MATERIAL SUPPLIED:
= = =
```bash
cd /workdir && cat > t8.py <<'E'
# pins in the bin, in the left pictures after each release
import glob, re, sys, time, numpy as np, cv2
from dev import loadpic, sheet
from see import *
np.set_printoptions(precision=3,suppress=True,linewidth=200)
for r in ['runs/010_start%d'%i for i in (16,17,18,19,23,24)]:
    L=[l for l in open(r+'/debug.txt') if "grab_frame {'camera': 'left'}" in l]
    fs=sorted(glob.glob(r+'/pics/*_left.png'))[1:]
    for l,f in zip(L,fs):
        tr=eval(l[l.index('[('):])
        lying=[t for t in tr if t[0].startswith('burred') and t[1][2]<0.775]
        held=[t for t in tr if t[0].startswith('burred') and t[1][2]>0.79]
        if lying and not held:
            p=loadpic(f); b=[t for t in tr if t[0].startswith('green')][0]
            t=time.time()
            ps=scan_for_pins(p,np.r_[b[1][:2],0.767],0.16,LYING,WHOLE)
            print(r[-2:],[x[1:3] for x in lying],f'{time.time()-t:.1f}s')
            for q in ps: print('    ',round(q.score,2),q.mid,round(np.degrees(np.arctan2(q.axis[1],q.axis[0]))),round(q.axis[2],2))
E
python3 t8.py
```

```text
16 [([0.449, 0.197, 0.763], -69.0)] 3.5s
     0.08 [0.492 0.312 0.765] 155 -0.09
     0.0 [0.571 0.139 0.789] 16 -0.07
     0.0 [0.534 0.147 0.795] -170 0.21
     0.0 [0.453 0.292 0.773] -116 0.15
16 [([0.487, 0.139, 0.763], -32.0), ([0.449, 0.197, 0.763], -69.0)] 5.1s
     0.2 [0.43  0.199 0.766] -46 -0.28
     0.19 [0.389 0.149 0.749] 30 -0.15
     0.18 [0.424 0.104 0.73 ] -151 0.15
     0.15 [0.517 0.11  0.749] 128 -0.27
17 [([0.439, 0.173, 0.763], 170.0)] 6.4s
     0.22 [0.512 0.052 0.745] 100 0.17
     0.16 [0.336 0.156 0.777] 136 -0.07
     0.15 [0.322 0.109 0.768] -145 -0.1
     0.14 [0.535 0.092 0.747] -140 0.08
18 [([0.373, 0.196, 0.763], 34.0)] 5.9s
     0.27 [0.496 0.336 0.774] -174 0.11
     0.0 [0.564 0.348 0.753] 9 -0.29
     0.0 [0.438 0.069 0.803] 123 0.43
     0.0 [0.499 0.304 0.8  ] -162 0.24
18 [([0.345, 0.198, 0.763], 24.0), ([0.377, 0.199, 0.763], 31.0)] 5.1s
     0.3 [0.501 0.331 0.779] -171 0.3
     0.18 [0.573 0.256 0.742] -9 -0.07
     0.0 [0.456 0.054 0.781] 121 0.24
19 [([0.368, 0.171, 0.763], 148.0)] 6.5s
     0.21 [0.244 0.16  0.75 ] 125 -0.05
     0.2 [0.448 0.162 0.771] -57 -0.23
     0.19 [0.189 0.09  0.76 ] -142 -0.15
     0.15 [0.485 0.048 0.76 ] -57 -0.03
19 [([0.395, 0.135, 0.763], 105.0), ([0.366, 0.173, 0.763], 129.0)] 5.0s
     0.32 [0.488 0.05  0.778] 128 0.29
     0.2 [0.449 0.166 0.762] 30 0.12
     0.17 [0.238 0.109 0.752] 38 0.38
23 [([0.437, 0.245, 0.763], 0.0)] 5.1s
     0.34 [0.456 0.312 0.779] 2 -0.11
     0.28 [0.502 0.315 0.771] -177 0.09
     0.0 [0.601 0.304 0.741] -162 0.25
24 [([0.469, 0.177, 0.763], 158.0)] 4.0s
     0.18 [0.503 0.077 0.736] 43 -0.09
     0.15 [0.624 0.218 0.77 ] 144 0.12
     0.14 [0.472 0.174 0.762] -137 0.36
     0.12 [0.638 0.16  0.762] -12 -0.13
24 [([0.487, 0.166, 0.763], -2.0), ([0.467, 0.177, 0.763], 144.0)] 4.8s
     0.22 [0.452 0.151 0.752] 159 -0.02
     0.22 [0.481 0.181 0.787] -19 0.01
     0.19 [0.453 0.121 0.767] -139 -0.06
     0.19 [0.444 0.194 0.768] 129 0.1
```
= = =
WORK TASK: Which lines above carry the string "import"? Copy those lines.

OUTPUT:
import glob, re, sys, time, numpy as np, cv2
from dev import loadpic, sheet
from see import *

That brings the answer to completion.